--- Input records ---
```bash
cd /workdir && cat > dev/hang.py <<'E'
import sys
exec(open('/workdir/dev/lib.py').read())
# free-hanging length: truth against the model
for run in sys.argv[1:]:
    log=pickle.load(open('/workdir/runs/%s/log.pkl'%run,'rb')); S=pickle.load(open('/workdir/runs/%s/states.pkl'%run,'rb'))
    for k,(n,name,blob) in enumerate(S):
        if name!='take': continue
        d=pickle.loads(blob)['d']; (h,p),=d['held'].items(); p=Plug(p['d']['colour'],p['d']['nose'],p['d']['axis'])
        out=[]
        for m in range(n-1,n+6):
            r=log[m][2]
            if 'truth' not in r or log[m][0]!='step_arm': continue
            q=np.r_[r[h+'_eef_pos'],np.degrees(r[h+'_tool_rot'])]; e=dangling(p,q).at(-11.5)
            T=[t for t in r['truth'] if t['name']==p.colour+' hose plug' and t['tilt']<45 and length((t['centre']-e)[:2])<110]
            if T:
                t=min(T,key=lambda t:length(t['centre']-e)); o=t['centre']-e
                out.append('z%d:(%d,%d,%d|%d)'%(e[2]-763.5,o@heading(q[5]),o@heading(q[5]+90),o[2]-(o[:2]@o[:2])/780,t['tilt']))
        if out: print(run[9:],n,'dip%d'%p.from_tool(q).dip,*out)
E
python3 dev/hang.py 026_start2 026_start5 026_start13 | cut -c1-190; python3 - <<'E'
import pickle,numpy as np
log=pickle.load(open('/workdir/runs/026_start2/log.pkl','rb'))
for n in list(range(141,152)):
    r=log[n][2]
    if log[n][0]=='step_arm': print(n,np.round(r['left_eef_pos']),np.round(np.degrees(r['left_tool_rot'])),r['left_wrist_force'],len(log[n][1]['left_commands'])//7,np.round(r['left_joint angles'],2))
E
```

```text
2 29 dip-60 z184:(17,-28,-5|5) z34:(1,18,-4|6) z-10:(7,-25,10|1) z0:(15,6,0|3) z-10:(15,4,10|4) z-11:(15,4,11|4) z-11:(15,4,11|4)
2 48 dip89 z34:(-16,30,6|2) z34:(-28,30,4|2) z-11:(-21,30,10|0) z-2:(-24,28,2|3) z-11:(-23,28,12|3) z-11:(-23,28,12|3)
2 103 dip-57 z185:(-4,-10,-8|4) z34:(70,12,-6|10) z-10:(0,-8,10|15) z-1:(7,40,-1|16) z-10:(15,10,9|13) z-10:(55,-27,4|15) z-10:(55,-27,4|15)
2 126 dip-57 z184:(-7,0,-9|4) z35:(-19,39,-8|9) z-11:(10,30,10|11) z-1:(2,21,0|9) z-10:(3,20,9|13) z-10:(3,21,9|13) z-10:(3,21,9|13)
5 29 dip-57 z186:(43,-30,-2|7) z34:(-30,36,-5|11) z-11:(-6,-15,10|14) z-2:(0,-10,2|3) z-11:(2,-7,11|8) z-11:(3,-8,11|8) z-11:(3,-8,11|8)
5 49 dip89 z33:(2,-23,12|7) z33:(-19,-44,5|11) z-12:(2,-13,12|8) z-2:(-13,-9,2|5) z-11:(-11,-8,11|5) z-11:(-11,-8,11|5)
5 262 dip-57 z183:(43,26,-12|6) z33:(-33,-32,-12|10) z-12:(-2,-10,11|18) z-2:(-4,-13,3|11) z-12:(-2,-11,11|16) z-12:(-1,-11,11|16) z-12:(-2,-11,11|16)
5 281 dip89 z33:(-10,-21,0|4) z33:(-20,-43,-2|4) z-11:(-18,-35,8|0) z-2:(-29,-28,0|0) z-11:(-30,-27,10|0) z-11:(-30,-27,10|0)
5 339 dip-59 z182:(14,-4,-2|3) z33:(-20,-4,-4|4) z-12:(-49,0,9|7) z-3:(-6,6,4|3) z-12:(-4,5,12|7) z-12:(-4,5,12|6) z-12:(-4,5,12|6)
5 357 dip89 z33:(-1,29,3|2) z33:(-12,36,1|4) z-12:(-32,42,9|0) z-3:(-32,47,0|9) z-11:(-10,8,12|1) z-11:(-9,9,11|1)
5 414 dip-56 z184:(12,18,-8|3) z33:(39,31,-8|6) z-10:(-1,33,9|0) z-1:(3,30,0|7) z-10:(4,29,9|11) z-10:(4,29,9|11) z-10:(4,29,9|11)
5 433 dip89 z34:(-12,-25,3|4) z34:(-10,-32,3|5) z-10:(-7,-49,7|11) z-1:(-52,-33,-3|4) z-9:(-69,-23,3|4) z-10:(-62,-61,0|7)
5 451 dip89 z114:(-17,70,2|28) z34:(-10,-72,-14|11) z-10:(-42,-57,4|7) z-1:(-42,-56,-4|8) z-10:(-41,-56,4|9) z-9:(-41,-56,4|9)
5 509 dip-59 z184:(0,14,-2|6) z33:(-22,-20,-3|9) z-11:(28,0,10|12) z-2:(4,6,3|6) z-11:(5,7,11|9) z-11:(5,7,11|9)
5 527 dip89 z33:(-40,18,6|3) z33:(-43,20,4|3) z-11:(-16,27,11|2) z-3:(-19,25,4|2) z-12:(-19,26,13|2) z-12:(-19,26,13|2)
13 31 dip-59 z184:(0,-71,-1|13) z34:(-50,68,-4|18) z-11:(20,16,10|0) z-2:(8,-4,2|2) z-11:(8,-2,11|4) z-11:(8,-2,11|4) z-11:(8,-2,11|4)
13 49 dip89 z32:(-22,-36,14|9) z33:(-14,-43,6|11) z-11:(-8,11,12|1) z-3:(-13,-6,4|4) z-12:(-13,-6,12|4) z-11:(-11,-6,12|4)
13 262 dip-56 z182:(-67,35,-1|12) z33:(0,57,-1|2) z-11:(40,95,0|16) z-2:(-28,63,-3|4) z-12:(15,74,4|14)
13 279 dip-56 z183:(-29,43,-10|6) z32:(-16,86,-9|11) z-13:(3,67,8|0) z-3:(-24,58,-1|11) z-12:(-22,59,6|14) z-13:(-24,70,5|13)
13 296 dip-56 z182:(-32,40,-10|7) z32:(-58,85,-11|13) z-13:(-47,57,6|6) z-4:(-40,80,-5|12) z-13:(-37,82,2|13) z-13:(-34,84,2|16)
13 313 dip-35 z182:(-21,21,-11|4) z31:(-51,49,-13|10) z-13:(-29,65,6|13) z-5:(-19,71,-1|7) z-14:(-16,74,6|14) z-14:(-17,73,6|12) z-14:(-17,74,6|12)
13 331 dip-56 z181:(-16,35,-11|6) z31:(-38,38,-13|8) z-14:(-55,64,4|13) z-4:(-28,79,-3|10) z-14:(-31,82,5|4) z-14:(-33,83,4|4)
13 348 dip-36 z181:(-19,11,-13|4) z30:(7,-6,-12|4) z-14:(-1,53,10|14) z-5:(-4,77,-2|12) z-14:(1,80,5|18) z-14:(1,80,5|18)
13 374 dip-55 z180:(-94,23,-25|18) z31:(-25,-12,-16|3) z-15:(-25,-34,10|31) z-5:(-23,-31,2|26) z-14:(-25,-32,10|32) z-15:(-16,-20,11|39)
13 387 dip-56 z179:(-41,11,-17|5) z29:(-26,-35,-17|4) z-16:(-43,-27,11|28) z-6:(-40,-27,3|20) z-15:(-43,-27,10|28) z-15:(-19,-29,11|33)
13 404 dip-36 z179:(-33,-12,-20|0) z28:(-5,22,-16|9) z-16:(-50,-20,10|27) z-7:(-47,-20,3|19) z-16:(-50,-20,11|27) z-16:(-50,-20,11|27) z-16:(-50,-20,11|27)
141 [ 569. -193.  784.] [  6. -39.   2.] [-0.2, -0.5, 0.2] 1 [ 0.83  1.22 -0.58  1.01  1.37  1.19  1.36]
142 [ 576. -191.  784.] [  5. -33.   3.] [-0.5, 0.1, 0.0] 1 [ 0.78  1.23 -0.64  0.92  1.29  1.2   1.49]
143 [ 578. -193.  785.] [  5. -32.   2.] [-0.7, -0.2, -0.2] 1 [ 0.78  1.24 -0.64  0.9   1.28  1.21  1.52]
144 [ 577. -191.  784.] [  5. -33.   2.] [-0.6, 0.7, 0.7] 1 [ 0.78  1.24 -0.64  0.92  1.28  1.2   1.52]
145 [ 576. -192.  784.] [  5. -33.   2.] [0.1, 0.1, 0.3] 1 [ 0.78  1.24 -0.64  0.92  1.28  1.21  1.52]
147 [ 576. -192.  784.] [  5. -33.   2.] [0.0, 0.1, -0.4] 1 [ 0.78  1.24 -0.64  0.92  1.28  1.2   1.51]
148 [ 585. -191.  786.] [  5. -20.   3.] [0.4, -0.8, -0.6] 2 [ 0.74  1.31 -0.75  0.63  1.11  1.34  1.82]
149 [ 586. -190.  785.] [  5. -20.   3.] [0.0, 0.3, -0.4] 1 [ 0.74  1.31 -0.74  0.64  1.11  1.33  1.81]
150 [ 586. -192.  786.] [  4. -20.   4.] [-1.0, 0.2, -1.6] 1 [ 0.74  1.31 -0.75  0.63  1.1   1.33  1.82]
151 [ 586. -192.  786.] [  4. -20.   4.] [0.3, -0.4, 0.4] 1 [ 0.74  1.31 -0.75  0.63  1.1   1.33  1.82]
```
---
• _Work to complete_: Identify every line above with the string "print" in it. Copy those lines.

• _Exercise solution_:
        if out: print(run[9:],n,'dip%d'%p.from_tool(q).dip,*out)
    if log[n][0]=='step_arm': print(n,np.round(r['left_eef_pos']),np.round(np.degrees(r['left_tool_rot'])),r['left_wrist_force'],len(log[n][1]['left_commands'])//7,np.round(r['left_joint angles'],2))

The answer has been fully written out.